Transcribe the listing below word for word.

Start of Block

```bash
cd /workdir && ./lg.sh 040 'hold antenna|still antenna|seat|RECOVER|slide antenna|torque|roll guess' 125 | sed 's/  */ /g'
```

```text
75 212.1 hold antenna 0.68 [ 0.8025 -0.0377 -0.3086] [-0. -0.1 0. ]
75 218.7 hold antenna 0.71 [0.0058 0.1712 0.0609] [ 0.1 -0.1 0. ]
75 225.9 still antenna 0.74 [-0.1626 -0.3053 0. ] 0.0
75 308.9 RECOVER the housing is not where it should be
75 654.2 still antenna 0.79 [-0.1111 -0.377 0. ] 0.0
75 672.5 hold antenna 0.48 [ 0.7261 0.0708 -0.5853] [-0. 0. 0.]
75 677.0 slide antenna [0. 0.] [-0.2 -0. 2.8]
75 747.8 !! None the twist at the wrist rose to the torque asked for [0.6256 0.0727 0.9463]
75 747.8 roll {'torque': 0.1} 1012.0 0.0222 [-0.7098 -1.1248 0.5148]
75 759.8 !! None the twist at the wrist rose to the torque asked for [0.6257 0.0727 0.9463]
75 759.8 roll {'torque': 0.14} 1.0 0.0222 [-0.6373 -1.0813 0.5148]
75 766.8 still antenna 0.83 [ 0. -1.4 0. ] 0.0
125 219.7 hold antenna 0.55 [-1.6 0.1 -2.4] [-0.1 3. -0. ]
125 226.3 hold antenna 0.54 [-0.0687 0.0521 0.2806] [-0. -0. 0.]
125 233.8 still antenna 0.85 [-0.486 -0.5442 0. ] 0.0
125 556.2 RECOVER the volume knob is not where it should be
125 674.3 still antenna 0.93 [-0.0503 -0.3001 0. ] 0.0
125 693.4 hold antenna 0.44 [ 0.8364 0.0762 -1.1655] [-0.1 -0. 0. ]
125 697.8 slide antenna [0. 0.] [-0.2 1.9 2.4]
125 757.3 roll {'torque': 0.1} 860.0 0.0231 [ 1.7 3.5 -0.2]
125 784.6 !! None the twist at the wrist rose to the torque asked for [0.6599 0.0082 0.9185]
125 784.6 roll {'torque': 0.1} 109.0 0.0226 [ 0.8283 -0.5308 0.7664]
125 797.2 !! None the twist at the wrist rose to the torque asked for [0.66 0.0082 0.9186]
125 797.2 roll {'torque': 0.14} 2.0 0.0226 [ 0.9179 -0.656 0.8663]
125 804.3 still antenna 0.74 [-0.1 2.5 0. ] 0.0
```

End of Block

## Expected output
```bash
cd /workdir && ./lg.sh 040 'hold antenna|still antenna|seat|RECOVER|slide antenna|torque|roll guess' 125 | sed 's/  */ /g'
```

```text
75 212.1 hold antenna 0.68 [ 0.8025 -0.0377 -0.3086] [-0. -0.1 0. ]
75 218.7 hold antenna 0.71 [0.0058 0.1712 0.0609] [ 0.1 -0.1 0. ]
75 225.9 still antenna 0.74 [-0.1626 -0.3053 0. ] 0.0
75 308.9 RECOVER the housing is not where it should be
75 654.2 still antenna 0.79 [-0.1111 -0.377 0. ] 0.0
75 672.5 hold antenna 0.48 [ 0.7261 0.0708 -0.5853] [-0. 0. 0.]
75 677.0 slide antenna [0. 0.] [-0.2 -0. 2.8]
75 747.8 !! None the twist at the wrist rose to the torque asked for [0.6256 0.0727 0.9463]
75 747.8 roll {'torque': 0.1} 1012.0 0.0222 [-0.7098 -1.1248 0.5148]
75 759.8 !! None the twist at the wrist rose to the torque asked for [0.6257 0.0727 0.9463]
75 759.8 roll {'torque': 0.14} 1.0 0.0222 [-0.6373 -1.0813 0.5148]
75 766.8 still antenna 0.83 [ 0. -1.4 0. ] 0.0
125 219.7 hold antenna 0.55 [-1.6 0.1 -2.4] [-0.1 3. -0. ]
125 226.3 hold antenna 0.54 [-0.0687 0.0521 0.2806] [-0. -0. 0.]
125 233.8 still antenna 0.85 [-0.486 -0.5442 0. ] 0.0
125 556.2 RECOVER the volume knob is not where it should be
125 674.3 still antenna 0.93 [-0.0503 -0.3001 0. ] 0.0
125 693.4 hold antenna 0.44 [ 0.8364 0.0762 -1.1655] [-0.1 -0. 0. ]
125 697.8 slide antenna [0. 0.] [-0.2 1.9 2.4]
125 757.3 roll {'torque': 0.1} 860.0 0.0231 [ 1.7 3.5 -0.2]
125 784.6 !! None the twist at the wrist rose to the torque asked for [0.6599 0.0082 0.9185]
125 784.6 roll {'torque': 0.1} 109.0 0.0226 [ 0.8283 -0.5308 0.7664]
125 797.2 !! None the twist at the wrist rose to the torque asked for [0.66 0.0082 0.9186]
125 797.2 roll {'torque': 0.14} 2.0 0.0226 [ 0.9179 -0.656 0.8663]
125 804.3 still antenna 0.74 [-0.1 2.5 0. ] 0.0
```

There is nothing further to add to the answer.